"The economics profession advances by one confusing financial disaster at a time. A series of 19th-century banking crises in England and the United States inspired policy makers to create the modern central bank. Then came the Great Depression, a period of economic misery that existing ideas could not explain. John Maynard Keynes and the far more libertarian Friedrich Hayek spent the 1930s trying to make sense of the inexplicable economic data. In the process, they developed the two schools of thought that still dominate economic arguments. The Keynesians overwhelmed public discussion in the United States and Britain until the 1970s, when Hayek, along with Milton Friedman and his Chicago school, became more popular.
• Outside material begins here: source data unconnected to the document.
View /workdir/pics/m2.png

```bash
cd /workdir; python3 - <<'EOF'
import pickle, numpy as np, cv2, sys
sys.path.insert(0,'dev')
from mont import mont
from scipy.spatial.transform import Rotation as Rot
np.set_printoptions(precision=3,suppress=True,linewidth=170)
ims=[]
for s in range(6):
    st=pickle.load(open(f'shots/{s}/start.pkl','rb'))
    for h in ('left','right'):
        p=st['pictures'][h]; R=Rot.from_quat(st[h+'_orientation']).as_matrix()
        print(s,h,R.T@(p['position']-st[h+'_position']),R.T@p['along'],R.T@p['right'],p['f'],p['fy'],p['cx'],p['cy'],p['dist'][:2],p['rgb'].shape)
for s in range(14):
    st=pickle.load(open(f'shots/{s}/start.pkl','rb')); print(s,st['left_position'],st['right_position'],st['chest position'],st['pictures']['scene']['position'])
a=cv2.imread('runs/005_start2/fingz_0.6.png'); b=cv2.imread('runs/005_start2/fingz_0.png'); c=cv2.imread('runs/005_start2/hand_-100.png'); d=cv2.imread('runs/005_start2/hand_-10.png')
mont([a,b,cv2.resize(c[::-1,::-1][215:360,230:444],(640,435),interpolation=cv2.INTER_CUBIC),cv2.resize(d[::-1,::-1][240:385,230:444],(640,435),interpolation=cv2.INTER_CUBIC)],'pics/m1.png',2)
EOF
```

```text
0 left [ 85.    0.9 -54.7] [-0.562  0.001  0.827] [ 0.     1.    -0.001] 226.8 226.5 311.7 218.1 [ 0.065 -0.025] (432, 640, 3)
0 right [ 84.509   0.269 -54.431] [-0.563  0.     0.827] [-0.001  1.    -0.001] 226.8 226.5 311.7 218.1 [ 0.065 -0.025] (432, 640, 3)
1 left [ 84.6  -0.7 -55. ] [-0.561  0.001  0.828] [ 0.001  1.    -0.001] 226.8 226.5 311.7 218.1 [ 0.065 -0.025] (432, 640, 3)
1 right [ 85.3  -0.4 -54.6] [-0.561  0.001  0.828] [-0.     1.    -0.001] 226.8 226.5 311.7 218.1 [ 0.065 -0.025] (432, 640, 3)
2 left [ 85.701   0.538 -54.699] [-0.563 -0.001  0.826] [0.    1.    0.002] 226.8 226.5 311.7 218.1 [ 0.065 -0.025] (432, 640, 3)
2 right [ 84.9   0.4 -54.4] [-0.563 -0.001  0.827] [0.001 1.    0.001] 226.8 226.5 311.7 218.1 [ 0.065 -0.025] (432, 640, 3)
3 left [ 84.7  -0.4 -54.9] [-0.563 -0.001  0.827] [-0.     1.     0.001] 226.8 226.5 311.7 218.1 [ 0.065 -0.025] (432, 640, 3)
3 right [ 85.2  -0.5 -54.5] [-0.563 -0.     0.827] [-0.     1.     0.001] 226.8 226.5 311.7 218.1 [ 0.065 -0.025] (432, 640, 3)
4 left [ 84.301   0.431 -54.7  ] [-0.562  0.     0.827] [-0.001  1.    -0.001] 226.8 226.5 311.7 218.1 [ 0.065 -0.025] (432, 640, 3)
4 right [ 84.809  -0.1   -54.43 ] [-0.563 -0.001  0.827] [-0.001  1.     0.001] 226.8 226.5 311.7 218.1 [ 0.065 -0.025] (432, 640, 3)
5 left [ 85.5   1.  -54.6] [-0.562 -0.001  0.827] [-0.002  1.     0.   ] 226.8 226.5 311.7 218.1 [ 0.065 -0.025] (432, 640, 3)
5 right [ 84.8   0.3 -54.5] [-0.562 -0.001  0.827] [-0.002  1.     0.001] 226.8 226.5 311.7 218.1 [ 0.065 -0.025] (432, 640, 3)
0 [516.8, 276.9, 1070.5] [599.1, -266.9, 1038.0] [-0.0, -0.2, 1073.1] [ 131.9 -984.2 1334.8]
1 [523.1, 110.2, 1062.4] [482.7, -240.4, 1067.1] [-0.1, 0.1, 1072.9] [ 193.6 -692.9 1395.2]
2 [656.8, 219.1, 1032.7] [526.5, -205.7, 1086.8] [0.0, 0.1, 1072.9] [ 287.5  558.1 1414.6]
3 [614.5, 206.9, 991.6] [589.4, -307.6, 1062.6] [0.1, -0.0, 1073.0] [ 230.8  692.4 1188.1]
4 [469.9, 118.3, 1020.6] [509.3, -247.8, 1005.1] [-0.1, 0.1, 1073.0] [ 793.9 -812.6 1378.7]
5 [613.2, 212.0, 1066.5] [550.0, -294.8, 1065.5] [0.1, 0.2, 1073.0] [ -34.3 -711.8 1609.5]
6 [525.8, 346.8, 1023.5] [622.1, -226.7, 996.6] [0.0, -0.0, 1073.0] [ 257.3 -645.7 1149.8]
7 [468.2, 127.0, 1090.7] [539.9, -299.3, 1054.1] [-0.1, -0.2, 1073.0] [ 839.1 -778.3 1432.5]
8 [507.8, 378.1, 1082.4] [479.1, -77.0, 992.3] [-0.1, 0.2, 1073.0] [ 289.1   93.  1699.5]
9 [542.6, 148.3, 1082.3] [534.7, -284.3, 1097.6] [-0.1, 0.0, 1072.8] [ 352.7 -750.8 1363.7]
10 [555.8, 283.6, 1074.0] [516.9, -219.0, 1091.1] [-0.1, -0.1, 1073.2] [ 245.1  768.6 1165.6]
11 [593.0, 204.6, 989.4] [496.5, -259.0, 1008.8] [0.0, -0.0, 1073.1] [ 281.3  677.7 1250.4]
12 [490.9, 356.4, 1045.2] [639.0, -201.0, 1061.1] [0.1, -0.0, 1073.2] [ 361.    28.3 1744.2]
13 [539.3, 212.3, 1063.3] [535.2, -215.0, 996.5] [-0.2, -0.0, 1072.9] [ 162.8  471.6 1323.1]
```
By the 1990s, the debates between these two radically different theories seemed to have abated. Economists seemed to have accepted a consensus view of the world, one in which the profession would provide technocratic, nonideological solutions. It seemed like the fulfillment of Keynes’s dream that one day economists would be like dentists: boring practitioners of an uncontroversial and undeniably helpful science.
Then the financial crisis ripped this consensus apart. When Cameron’s government began its austerity program, many of the world’s leading policy makers were behind him. That September, the International Monetary Fund formally endorsed his spending cuts, stating that “the plan greatly reduces the risk of a costly loss of confidence in public finances and supports a balanced recovery.” The British Office of Budget Responsibility also signaled that Cameron’s austerity approach would bring economic growth and reduce unemployment. In the 2010 midterm elections, U.S. voters flooded Congress with Tea Party-friendly candidates. Many carried the mandate to halt further government stimulus.
Since then, though, an increasing number of global economic policy leaders have turned on austerity. Earlier this year, in a remarkable joint statement, the I.M.F., along with the World Bank, World Trade Organization and eight other major economic institutions, warned that austerity was hurting global growth and raising unemployment. They asked the world’s major economies to embrace stimulus. Over the past few months, the I.M.F. and its deputy director, David Lipton, also have issued several suggestions that the British government soften its austerity program. Mervyn King hasn’t entirely disowned his earlier pro-austerity views, but he is no longer the policy’s enthusiastic booster. Toward the end of 2011, Posen finally persuaded the M.P.C., in a unanimous vote, to increase its bond-buying program by 75 billion pounds (about $120 billion at the time). Even King supported him.
Cameron and his chief financial-policy minister, Osborne, say they have only deepened their commitment to austerity. Osborne recently announced that while he had hoped austerity could end by 2015, it now looks as if the policy will continue until at least 2018. That is, if the Tories are in power. Recent opinion polls show that after years in a dead heat, the Labour Party now has a solid lead in popularity, though elections are more than two years away.
As long as it continues, this experiment offers some crucial lessons for the United States. So far, austerity has not significantly improved economic health. The plan to shrink the size of government did not generate a sudden surge of private-sector confidence and investment. For all its differences, Britain is similar enough to the United States to suggest that severely cutting government spending in America wouldn’t be enough to quickly speed up our own frustratingly slow recovery either. Advocates for greater stimulus in the United States frequently point to Britain’s dismal experience as proof that unemployment will fall and economic activity will rise if the government spends considerably more money. But demonstrating that austerity has failed does not prove that stimulus fixes everything. After a few years of growth, Japan’s economy has found itself back in a period of stagnation.
Adam Posen says that the challenge of economic policy at a time when the economic data are so unlike anything that has come before is that no one can be sure what will work. But he says that’s no reason for inaction. Our options, he argues, can be divided into three general categories: austerity, stimulus and doing nothing. He, like an increasing number of mainstream economists, believes we can now scratch austerity off the list. Doing neither stimulus nor austerity — which is basically what’s happening in the United States — isn’t working, either. So, he says, let’s try stimulus, even if we don’t know for sure it’ll do the job. Now he wants to persuade America that it’s the best shot it’s got."